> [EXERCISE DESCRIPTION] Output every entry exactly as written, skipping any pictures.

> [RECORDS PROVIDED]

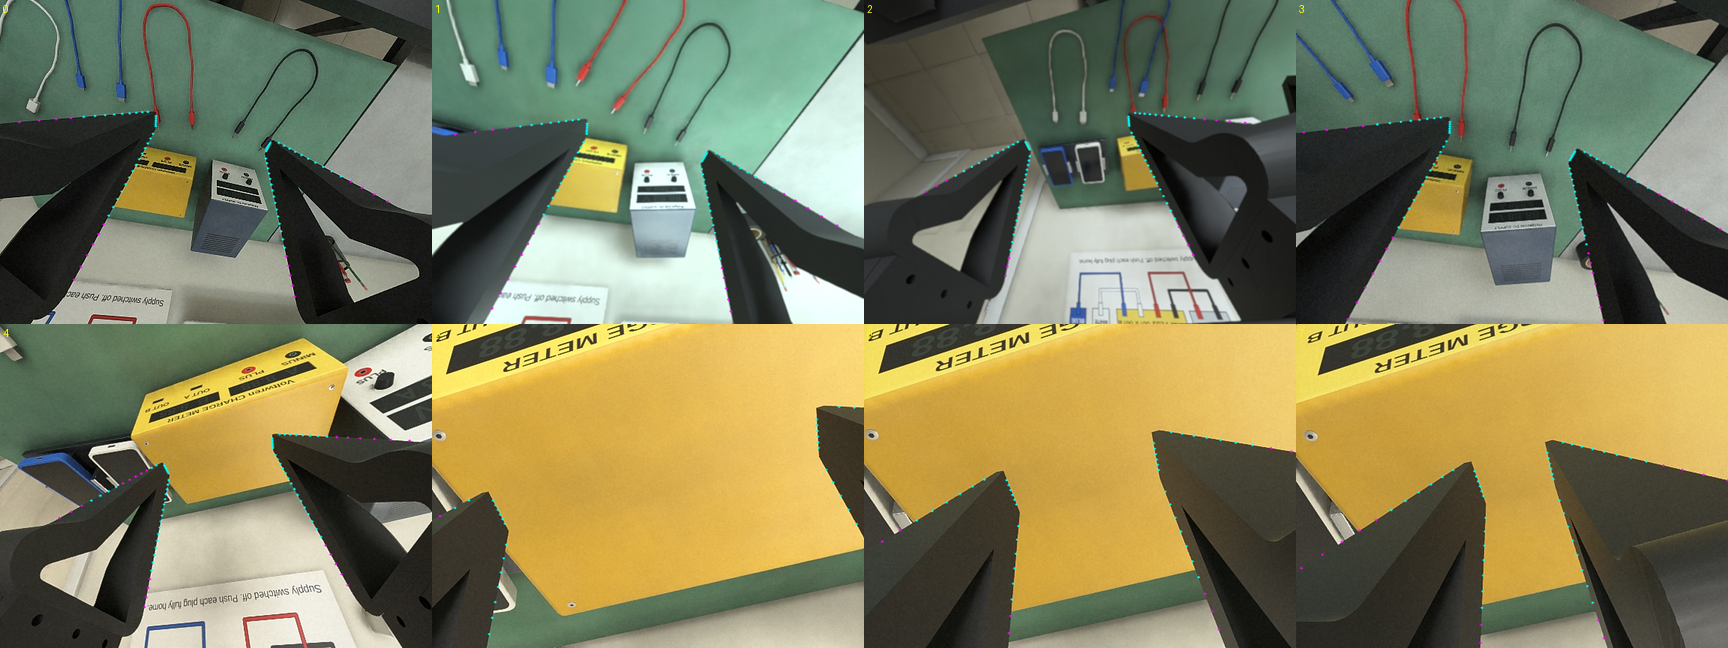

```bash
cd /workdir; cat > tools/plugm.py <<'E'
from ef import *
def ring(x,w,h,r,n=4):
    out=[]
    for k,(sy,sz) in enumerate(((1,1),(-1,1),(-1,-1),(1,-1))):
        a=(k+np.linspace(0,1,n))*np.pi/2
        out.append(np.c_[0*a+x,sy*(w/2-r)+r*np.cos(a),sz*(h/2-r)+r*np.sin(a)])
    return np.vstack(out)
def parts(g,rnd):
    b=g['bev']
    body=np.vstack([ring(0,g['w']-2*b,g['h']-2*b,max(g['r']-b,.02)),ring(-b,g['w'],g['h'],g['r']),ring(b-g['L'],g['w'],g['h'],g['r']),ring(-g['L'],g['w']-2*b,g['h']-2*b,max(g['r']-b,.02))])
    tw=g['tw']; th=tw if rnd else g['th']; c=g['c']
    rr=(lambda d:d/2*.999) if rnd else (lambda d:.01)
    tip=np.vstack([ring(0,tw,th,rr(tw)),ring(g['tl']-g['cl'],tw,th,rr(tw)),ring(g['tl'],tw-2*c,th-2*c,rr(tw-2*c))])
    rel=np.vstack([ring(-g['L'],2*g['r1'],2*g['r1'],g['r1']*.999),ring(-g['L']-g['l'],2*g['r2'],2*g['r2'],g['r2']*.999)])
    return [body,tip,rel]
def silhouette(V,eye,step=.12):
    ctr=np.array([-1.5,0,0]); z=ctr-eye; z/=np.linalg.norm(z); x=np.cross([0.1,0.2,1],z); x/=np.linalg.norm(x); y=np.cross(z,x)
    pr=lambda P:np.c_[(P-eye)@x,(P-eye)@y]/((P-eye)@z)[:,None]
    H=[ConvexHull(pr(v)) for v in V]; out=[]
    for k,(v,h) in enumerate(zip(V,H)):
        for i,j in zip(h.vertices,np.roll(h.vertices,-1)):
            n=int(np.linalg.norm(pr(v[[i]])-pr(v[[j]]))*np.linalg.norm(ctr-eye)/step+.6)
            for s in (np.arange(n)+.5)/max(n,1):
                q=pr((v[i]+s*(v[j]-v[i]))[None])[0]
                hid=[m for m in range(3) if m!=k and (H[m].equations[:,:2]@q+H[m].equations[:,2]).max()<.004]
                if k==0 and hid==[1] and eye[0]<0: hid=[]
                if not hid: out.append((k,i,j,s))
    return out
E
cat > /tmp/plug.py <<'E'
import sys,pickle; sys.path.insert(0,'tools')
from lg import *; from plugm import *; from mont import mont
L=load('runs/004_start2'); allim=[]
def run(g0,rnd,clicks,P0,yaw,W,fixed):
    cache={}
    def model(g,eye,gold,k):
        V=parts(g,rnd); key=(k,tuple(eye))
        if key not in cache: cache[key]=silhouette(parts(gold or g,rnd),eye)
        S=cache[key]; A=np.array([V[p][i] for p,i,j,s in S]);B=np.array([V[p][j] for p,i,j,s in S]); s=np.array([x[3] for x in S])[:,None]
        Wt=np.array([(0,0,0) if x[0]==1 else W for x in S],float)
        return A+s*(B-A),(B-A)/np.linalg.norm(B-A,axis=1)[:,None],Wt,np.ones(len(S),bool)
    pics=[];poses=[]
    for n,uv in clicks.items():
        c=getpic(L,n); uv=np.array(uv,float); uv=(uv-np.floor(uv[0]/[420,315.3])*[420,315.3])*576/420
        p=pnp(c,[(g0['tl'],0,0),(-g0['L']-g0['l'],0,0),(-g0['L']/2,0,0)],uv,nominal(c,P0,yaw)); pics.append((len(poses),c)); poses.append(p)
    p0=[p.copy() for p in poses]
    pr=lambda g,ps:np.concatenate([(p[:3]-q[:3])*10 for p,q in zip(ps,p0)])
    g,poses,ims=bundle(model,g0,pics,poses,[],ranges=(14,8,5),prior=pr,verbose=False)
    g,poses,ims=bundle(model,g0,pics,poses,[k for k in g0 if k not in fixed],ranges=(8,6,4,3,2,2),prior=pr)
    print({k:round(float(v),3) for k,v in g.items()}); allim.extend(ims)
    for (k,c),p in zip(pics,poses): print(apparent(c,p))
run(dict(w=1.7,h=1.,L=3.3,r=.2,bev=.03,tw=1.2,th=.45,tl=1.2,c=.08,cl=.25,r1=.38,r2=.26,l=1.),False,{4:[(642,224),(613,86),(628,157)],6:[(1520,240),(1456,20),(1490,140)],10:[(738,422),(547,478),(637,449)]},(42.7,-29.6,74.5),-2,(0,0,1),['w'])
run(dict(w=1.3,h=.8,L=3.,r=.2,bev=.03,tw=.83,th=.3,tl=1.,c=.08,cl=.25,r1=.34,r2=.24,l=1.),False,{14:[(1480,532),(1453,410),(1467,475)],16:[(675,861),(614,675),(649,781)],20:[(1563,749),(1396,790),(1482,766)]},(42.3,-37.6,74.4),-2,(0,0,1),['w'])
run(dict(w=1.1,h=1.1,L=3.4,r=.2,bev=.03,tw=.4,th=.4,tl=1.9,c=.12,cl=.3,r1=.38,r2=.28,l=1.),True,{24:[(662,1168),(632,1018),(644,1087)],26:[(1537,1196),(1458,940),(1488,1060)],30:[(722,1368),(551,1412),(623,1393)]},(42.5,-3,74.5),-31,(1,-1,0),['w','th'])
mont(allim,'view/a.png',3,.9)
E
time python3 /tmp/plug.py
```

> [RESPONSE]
```bash
cd /workdir; cat > tools/plugm.py <<'E'
from ef import *
def ring(x,w,h,r,n=4):
    out=[]
    for k,(sy,sz) in enumerate(((1,1),(-1,1),(-1,-1),(1,-1))):
        a=(k+np.linspace(0,1,n))*np.pi/2
        out.append(np.c_[0*a+x,sy*(w/2-r)+r*np.cos(a),sz*(h/2-r)+r*np.sin(a)])
    return np.vstack(out)
def parts(g,rnd):
    b=g['bev']
    body=np.vstack([ring(0,g['w']-2*b,g['h']-2*b,max(g['r']-b,.02)),ring(-b,g['w'],g['h'],g['r']),ring(b-g['L'],g['w'],g['h'],g['r']),ring(-g['L'],g['w']-2*b,g['h']-2*b,max(g['r']-b,.02))])
    tw=g['tw']; th=tw if rnd else g['th']; c=g['c']
    rr=(lambda d:d/2*.999) if rnd else (lambda d:.01)
    tip=np.vstack([ring(0,tw,th,rr(tw)),ring(g['tl']-g['cl'],tw,th,rr(tw)),ring(g['tl'],tw-2*c,th-2*c,rr(tw-2*c))])
    rel=np.vstack([ring(-g['L'],2*g['r1'],2*g['r1'],g['r1']*.999),ring(-g['L']-g['l'],2*g['r2'],2*g['r2'],g['r2']*.999)])
    return [body,tip,rel]
def silhouette(V,eye,step=.12):
    ctr=np.array([-1.5,0,0]); z=ctr-eye; z/=np.linalg.norm(z); x=np.cross([0.1,0.2,1],z); x/=np.linalg.norm(x); y=np.cross(z,x)
    pr=lambda P:np.c_[(P-eye)@x,(P-eye)@y]/((P-eye)@z)[:,None]
    H=[ConvexHull(pr(v)) for v in V]; out=[]
    for k,(v,h) in enumerate(zip(V,H)):
        for i,j in zip(h.vertices,np.roll(h.vertices,-1)):
            n=int(np.linalg.norm(pr(v[[i]])-pr(v[[j]]))*np.linalg.norm(ctr-eye)/step+.6)
            for s in (np.arange(n)+.5)/max(n,1):
                q=pr((v[i]+s*(v[j]-v[i]))[None])[0]
                hid=[m for m in range(3) if m!=k and (H[m].equations[:,:2]@q+H[m].equations[:,2]).max()<.004]
                if k==0 and hid==[1] and eye[0]<0: hid=[]
                if not hid: out.append((k,i,j,s))
    return out
E
cat > /tmp/plug.py <<'E'
import sys,pickle; sys.path.insert(0,'tools')
from lg import *; from plugm import *; from mont import mont
L=load('runs/004_start2'); allim=[]
def run(g0,rnd,clicks,P0,yaw,W,fixed):
    cache={}
    def model(g,eye,gold,k):
        V=parts(g,rnd); key=(k,tuple(eye))
        if key not in cache: cache[key]=silhouette(parts(gold or g,rnd),eye)
        S=cache[key]; A=np.array([V[p][i] for p,i,j,s in S]);B=np.array([V[p][j] for p,i,j,s in S]); s=np.array([x[3] for x in S])[:,None]
        Wt=np.array([(0,0,0) if x[0]==1 else W for x in S],float)
        return A+s*(B-A),(B-A)/np.linalg.norm(B-A,axis=1)[:,None],Wt,np.ones(len(S),bool)
    pics=[];poses=[]
    for n,uv in clicks.items():
        c=getpic(L,n); uv=np.array(uv,float); uv=(uv-np.floor(uv[0]/[420,315.3])*[420,315.3])*576/420
        p=pnp(c,[(g0['tl'],0,0),(-g0['L']-g0['l'],0,0),(-g0['L']/2,0,0)],uv,nominal(c,P0,yaw)); pics.append((len(poses),c)); poses.append(p)
    p0=[p.copy() for p in poses]
    pr=lambda g,ps:np.concatenate([(p[:3]-q[:3])*10 for p,q in zip(ps,p0)])
    g,poses,ims=bundle(model,g0,pics,poses,[],ranges=(14,8,5),prior=pr,verbose=False)
    g,poses,ims=bundle(model,g0,pics,poses,[k for k in g0 if k not in fixed],ranges=(8,6,4,3,2,2),prior=pr)
    print({k:round(float(v),3) for k,v in g.items()}); allim.extend(ims)
    for (k,c),p in zip(pics,poses): print(apparent(c,p))
run(dict(w=1.7,h=1.,L=3.3,r=.2,bev=.03,tw=1.2,th=.45,tl=1.2,c=.08,cl=.25,r1=.38,r2=.26,l=1.),False,{4:[(642,224),(613,86),(628,157)],6:[(1520,240),(1456,20),(1490,140)],10:[(738,422),(547,478),(637,449)]},(42.7,-29.6,74.5),-2,(0,0,1),['w'])
run(dict(w=1.3,h=.8,L=3.,r=.2,bev=.03,tw=.83,th=.3,tl=1.,c=.08,cl=.25,r1=.34,r2=.24,l=1.),False,{14:[(1480,532),(1453,410),(1467,475)],16:[(675,861),(614,675),(649,781)],20:[(1563,749),(1396,790),(1482,766)]},(42.3,-37.6,74.4),-2,(0,0,1),['w'])
run(dict(w=1.1,h=1.1,L=3.4,r=.2,bev=.03,tw=.4,th=.4,tl=1.9,c=.12,cl=.3,r1=.38,r2=.28,l=1.),True,{24:[(662,1168),(632,1018),(644,1087)],26:[(1537,1196),(1458,940),(1488,1060)],30:[(722,1368),(551,1412),(623,1393)]},(42.5,-3,74.5),-31,(1,-1,0),['w','th'])
mont(allim,'view/a.png',3,.9)
E
time python3 /tmp/plug.py
```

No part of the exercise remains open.